Afterwards they started home, a long silent ride that was uninterrupted except for a short visit to Tesuque. They were too tired to take much interest in Tesuque, which after all was just another Indian village. Of course, there was old Teofilo. Teofilo was a great help with his professional attitude of glad-hander; he greeted all couriers with the same glad surprise, although he saw at least one a day, and he was more than willing to show his scarred head, which had once been scalped. He loved to have his picture taken.

Then, the rest of the way was quiet. The dudes arranged their cameras in their laps, peered around at the bigger pots stored in the back of the bus, and settled down to doze. The afternoon waned and the shadows lengthened across the road and the mountains darkened. In town, Curly manipulated the bus through the narrow streets and stopped before the Palace of the Governors, now a museum.

“We stop here to see the Museum,” Gin shouted through the bus. “Indian relics and paintings and the chair Lew Wallace wrote ‘Ben Hur’ in. Afterwards we walk back to the hotel.”

“Good-bye,” said Blake suddenly, and climbed out. Off across the Plaza he sprinted; he could be seen intercepting Teddy Madden just as he was going into the drug store. Gin looked after them and wondered if Teddy had made any attempt to call her that morning. Perhaps she had better call him and remind him that they had a date. He was so forgetful. Mechanically she ushered the dudes into the Palace, then to the first room on the right.

“Now, here we have a model of the place we saw yesterday. See, here’s the ruined church....”

But if she called Teddy, Harvey would answer the phone and might think that she had called to speak to him. Had she a good enough excuse for calling Teddy? Was she justified in assuming that they were good enough friends? Oh, to hell with that. There was no reason why she shouldn’t call him.

“This is the Frijoles room. Frijoles is one of the places we have for private tours. It is very lovely and very famous: it’s all excavated. We take it in one-day trips or two: there’s a hotel with cabins for rooms. It’s most interesting. It has cave-dwellings similar to what we saw today, but they’re in the walls of the canyon instead of being on a cliff. There’s a little model of the kiva; see, like the ceremonial cave we saw today.”

With a guilty feeling, she came back to the business in hand and listened to herself talking like a Victrola. That was no way to act. One must put oneself over. Mr. Butts was looking at the pictures on the walls with a thoughtful eye, a competitive eye. She smiled at him, glowing with all the force of her personality.

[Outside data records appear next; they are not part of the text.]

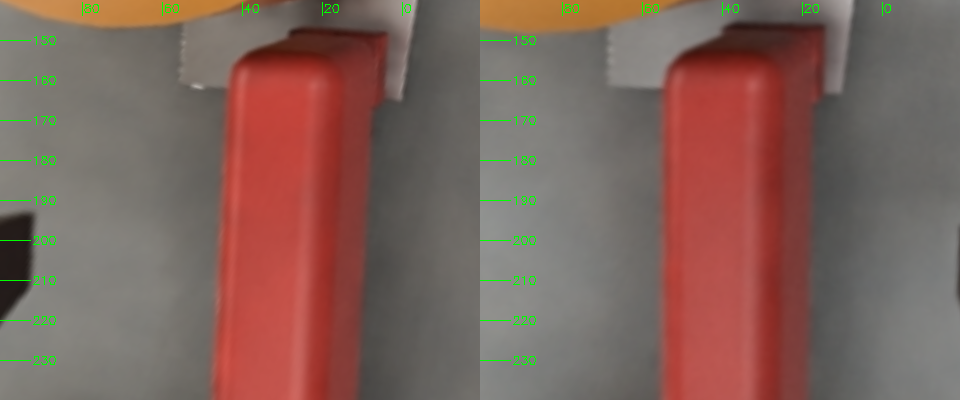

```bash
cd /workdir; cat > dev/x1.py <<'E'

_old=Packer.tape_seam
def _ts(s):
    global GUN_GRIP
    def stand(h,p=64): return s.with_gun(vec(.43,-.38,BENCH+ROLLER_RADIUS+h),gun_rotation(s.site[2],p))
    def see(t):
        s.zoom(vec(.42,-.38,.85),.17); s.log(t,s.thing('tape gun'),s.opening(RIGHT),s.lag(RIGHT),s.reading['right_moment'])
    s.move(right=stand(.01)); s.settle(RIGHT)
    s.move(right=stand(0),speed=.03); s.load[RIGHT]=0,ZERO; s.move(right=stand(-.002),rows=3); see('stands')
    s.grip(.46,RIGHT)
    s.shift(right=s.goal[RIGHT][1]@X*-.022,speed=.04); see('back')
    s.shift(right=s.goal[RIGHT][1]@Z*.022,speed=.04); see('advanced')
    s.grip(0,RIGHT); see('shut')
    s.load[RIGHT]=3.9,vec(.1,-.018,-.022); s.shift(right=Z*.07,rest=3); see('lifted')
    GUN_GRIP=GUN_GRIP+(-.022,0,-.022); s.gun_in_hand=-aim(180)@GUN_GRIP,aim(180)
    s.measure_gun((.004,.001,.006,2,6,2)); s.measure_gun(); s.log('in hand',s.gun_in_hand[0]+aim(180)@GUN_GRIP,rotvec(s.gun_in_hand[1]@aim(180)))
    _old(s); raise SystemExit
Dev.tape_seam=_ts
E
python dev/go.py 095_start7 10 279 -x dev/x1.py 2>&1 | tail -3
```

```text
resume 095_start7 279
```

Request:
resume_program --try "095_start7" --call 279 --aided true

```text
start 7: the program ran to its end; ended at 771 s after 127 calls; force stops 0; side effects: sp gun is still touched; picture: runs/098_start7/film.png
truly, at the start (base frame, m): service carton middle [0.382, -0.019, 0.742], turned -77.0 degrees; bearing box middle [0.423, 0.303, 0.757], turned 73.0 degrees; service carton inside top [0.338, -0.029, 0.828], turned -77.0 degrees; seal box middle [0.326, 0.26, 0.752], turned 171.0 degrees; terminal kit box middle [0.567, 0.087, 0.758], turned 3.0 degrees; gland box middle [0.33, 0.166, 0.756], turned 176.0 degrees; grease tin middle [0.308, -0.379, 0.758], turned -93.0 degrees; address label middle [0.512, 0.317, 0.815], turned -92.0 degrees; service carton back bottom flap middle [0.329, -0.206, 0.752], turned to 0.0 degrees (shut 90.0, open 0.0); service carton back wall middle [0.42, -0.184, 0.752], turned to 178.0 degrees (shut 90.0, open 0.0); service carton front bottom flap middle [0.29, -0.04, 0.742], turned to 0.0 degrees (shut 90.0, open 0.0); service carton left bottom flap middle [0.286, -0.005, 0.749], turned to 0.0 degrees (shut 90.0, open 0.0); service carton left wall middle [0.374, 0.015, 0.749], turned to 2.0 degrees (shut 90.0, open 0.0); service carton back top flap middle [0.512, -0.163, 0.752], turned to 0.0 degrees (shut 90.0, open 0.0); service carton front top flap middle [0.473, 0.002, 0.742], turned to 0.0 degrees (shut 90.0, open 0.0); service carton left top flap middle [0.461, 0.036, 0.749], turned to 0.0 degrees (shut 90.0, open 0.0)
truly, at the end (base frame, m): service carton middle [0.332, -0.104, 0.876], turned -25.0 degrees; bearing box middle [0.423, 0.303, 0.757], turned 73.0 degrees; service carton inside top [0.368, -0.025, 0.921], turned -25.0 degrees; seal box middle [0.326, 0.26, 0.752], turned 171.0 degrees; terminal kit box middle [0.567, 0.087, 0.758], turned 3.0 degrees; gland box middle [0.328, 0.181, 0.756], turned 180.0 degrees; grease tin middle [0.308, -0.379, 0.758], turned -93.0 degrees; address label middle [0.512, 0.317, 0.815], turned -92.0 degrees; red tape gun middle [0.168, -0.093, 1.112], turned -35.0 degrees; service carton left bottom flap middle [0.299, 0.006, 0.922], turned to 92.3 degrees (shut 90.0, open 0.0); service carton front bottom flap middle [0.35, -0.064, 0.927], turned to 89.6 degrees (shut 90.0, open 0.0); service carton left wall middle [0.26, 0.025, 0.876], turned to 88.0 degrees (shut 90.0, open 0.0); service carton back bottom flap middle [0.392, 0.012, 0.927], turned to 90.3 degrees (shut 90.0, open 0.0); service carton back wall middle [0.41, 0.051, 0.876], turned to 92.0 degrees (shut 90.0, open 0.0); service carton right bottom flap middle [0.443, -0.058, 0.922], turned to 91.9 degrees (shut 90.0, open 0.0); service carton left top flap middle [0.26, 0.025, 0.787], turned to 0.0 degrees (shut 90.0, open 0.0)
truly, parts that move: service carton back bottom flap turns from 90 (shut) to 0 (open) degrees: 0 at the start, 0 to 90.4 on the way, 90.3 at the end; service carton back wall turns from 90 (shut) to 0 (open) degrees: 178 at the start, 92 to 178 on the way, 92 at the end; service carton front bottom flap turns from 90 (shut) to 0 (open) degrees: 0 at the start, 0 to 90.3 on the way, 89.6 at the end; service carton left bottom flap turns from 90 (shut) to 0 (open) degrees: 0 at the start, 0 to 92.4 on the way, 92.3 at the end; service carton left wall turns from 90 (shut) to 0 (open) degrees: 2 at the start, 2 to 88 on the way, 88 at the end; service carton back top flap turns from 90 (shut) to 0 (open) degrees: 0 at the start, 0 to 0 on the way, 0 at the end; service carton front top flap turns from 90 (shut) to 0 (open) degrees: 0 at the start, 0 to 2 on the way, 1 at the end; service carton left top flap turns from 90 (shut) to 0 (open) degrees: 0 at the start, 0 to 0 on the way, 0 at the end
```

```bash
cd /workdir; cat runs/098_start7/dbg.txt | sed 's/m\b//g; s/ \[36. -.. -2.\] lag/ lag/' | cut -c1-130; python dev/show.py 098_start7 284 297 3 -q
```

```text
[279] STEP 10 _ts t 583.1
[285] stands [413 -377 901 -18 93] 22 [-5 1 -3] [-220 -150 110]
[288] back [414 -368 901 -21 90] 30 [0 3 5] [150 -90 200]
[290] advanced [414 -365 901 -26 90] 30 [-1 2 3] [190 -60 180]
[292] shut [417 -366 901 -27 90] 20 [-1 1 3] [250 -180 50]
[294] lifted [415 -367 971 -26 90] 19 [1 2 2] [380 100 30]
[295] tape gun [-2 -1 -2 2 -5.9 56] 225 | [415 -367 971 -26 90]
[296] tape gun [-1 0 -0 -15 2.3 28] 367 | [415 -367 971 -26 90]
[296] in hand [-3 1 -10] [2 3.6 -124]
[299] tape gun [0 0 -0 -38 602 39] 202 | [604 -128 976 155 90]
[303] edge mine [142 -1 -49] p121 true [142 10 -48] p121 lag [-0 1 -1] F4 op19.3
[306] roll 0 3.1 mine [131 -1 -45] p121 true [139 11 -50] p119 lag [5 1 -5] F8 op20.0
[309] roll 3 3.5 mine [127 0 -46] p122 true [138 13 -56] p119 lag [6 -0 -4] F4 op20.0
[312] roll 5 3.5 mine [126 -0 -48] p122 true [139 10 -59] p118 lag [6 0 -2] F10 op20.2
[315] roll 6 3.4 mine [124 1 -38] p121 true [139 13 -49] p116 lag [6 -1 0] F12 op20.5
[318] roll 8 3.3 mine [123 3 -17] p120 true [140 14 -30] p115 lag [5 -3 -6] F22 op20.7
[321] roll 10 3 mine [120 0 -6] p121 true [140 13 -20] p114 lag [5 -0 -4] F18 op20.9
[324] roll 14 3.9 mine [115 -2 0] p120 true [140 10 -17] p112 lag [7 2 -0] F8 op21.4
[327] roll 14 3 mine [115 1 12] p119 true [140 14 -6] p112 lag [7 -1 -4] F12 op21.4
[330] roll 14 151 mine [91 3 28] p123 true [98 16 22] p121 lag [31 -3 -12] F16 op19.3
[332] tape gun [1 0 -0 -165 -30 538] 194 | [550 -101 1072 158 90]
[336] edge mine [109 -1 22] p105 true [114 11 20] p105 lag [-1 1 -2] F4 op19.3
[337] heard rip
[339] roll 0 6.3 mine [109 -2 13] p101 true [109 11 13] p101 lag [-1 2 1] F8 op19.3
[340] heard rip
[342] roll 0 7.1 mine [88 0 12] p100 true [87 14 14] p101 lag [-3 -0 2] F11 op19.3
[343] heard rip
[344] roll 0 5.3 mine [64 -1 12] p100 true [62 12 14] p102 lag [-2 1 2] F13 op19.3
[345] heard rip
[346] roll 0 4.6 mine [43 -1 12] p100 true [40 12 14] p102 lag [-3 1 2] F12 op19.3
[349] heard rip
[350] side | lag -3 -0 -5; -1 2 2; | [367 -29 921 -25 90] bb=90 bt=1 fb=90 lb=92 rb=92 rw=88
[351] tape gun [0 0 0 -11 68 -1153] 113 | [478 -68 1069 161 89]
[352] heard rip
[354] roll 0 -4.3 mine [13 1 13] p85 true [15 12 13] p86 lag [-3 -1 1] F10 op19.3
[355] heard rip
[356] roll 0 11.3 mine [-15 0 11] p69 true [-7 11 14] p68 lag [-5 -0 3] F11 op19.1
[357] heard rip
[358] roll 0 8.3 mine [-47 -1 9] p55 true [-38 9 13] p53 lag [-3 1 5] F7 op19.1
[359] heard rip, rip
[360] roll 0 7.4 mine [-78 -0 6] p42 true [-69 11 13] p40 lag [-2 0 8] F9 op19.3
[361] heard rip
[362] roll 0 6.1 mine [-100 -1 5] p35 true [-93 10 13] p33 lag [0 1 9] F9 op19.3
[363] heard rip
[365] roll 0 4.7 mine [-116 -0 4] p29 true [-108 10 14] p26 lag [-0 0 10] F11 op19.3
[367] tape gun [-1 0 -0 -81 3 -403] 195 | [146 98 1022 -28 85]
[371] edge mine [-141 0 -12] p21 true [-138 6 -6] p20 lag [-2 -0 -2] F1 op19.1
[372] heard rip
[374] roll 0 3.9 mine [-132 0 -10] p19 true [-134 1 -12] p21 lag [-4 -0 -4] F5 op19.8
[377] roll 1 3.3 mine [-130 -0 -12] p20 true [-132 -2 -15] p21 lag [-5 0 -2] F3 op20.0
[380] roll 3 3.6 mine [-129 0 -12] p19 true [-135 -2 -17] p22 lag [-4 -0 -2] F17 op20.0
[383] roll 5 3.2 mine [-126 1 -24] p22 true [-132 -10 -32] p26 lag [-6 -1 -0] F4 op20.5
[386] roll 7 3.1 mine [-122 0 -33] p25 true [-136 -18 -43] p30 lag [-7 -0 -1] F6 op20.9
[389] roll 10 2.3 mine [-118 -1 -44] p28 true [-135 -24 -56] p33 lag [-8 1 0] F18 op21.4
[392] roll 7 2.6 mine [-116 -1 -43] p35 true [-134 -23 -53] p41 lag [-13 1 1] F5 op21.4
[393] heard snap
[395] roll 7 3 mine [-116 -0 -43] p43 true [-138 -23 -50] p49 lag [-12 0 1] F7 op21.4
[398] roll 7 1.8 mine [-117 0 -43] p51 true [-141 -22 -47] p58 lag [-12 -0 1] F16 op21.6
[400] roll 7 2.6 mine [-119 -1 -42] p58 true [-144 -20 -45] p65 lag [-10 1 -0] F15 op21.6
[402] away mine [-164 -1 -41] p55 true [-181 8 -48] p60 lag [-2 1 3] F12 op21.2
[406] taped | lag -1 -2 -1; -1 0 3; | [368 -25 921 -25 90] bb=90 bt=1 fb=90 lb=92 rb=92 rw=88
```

“I’ll tell you what effect that has on me, Mr. Butts,” she said confidentially. “When I stand there in that canyon I get the queerest feeling.” It was true, that was the worst of all, she thought. The idea of telling him! “When I’m there I can’t help feeling that the people who used to live in those caves are still there, in a way. They’re being very quiet, and looking at me.” She paused and stared at him with wide eyes. “It’s silly of me, isn’t it?”

Yes, she had him. He looked down at her and thought about Frijoles and the dead cave-dwellers, and he looked at her again and thought of the lost ages when men were men, and of the ladder he had climbed today, and of the letter he could write home about it. She knew it. She had him.